Google’s CEO insisted that Gpay was “not made to compete with PayPal or to replace existing peer to peer payment systems but that it’s meant to be a new solution to a new problem.”

A Gpay Payment Screen

If this new patent application is any indication of what problem Gpay was intended to solve, it is a much broader payment method than Paypal. The patent is detailed in:

Text message payment
Invented by Ramy Dodin
US Patent Application 20070203836
Published August 30, 2007
Filed: February 28, 2006


A computer-implemented method of effectuating an electronic on-line payment includes receiving at a computer server system a text message from a payer containing a payment request representing a payment amount sent by a payer device operating independently of the computer server system, determining a payment amount associated with the text message and debiting a payer account for an amount corresponding to the amount of the payment request, and crediting an account of a payee that is independent of the computer server system.

The description in the patent provides a look at four different examples of payments that could be made using this system. Interestingly, none of them are online transactions, but rather involve the use of text messages for the purchase of goods or services with a payment made by the person making a purchase, and verification received by the seller.

Payments to vending machines, and to community honor systems (for example, an office lunchroom snack program) are also included within examples in the document.

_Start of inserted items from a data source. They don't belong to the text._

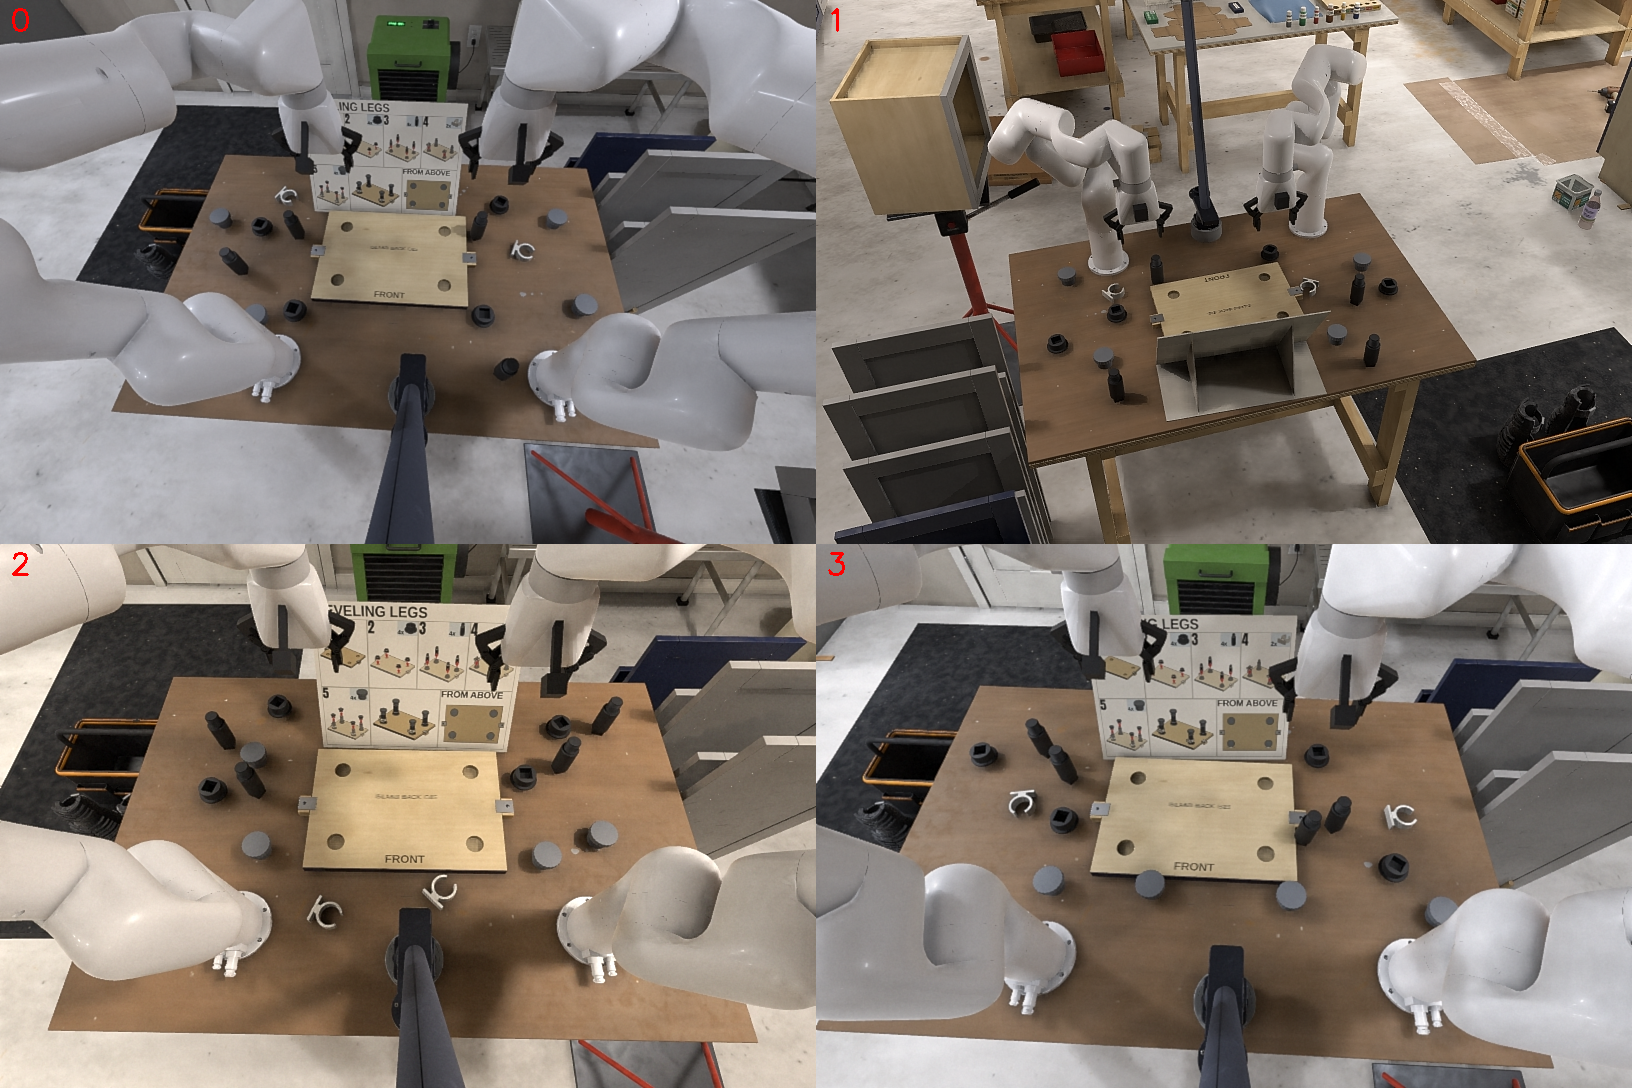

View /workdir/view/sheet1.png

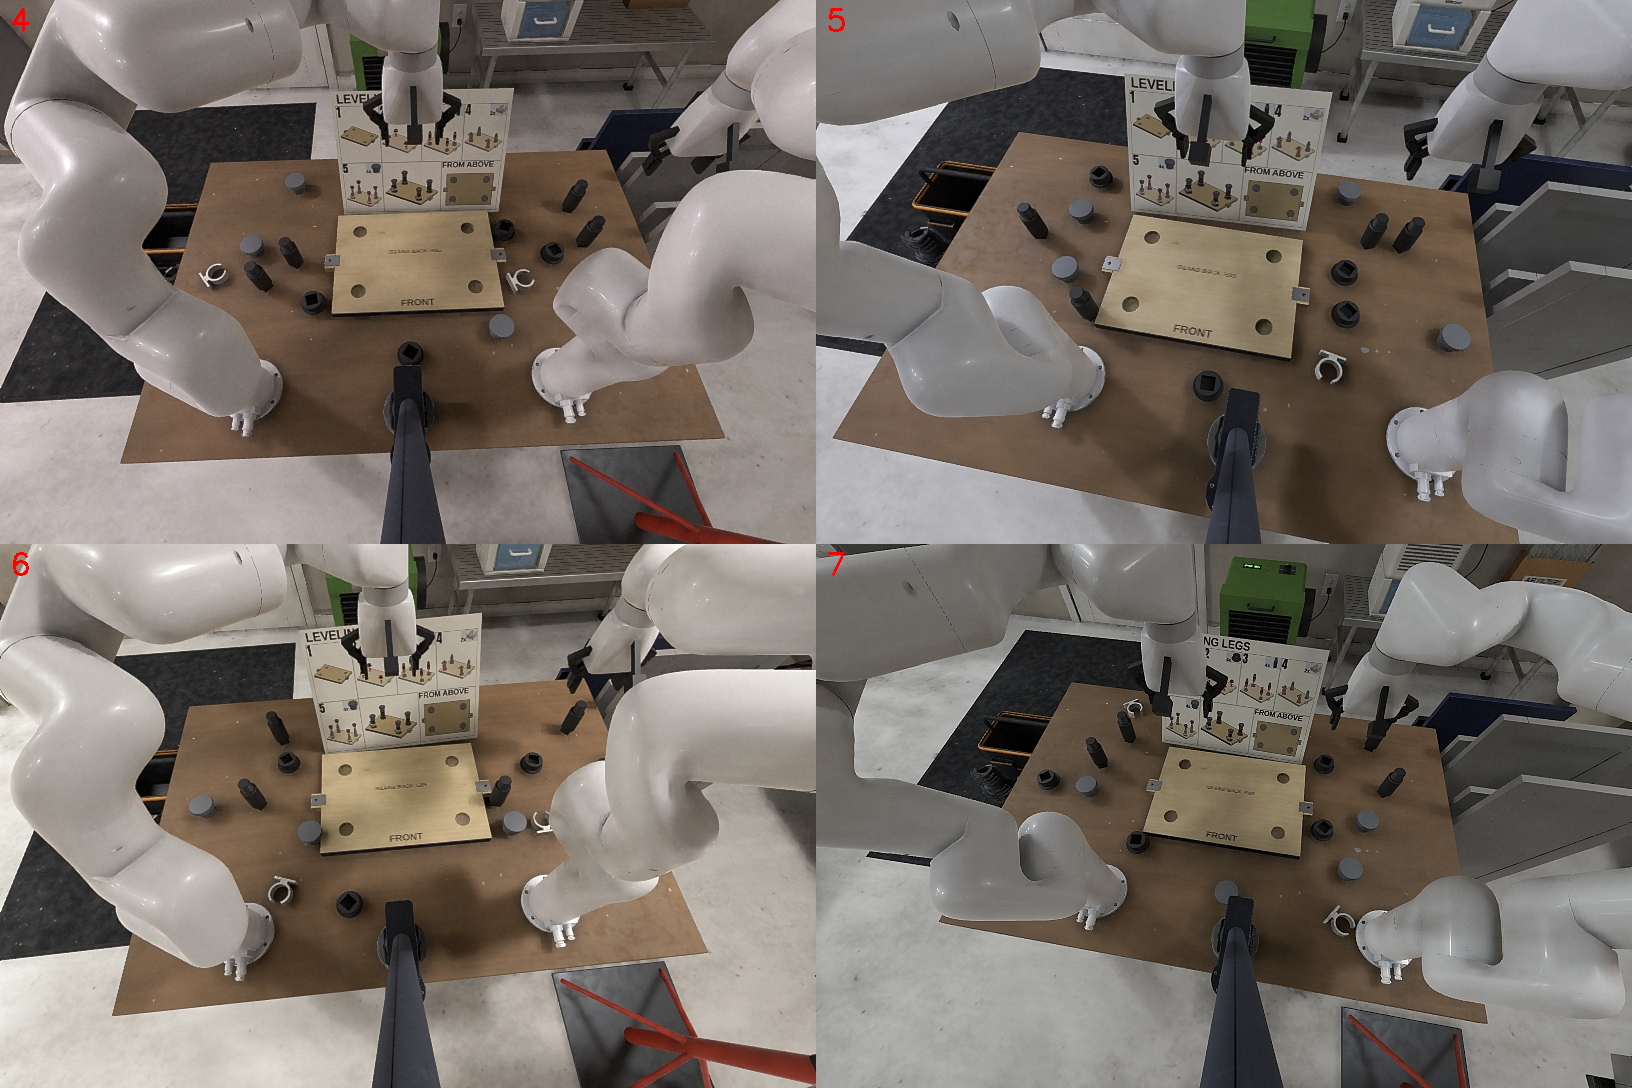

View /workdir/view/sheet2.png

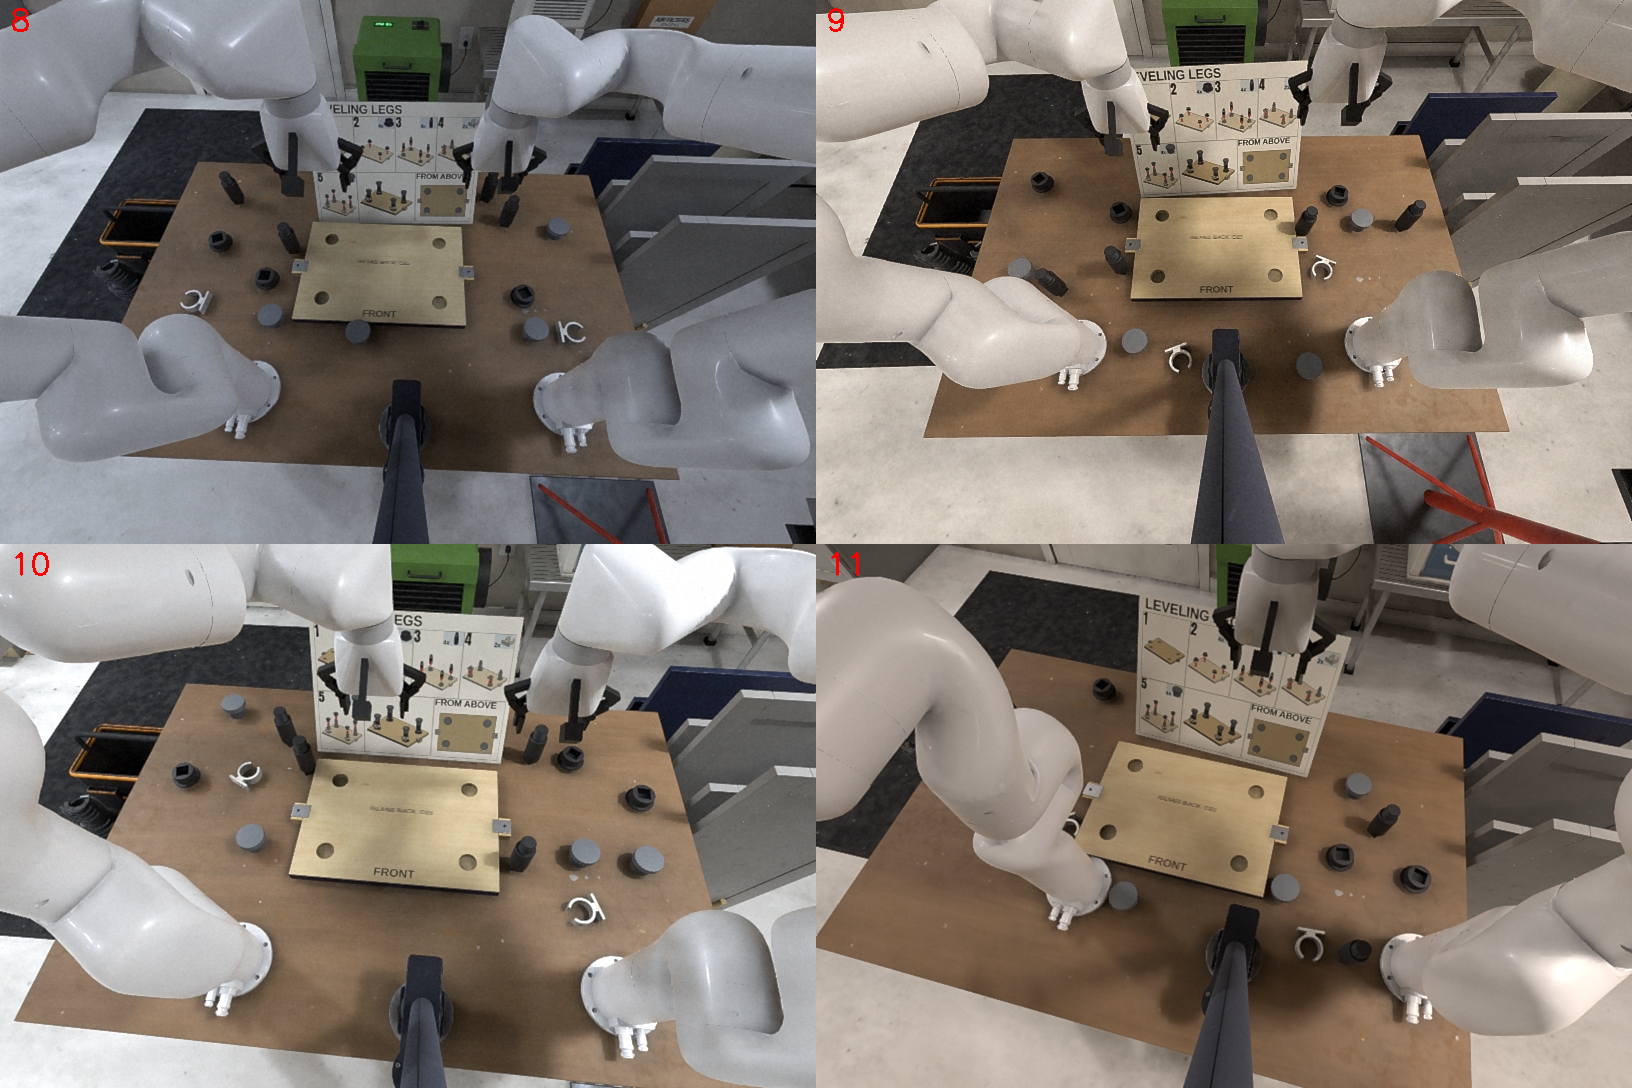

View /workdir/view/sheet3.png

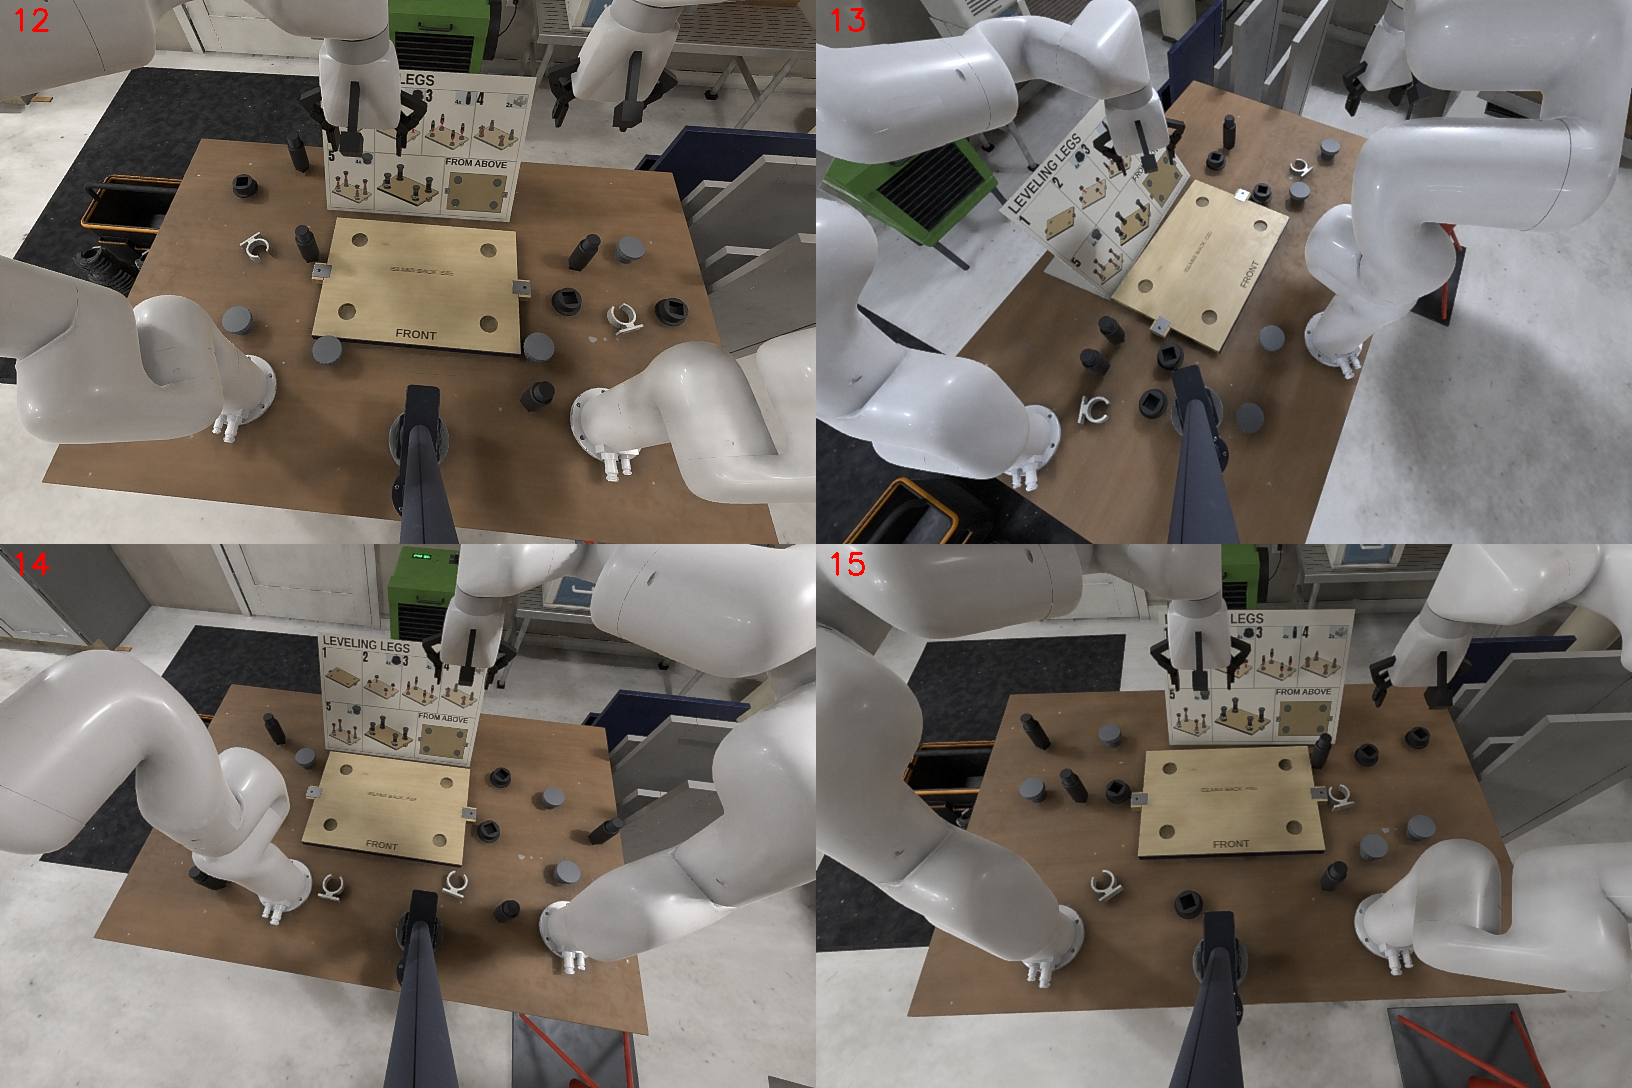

Examples of the use of GPay

The patent provides a lot of information on how this system would work, and well as giving us some screenshots of the system. It provides information on how an API could be used with the system for even more flexibility in how people make purchases, as well as other innovations. Here’s an image of payment and verification screens:

SMS view of Gpay

This payment system isn’t a competitor for Paypal. Such a comparison would be selling Gpay short.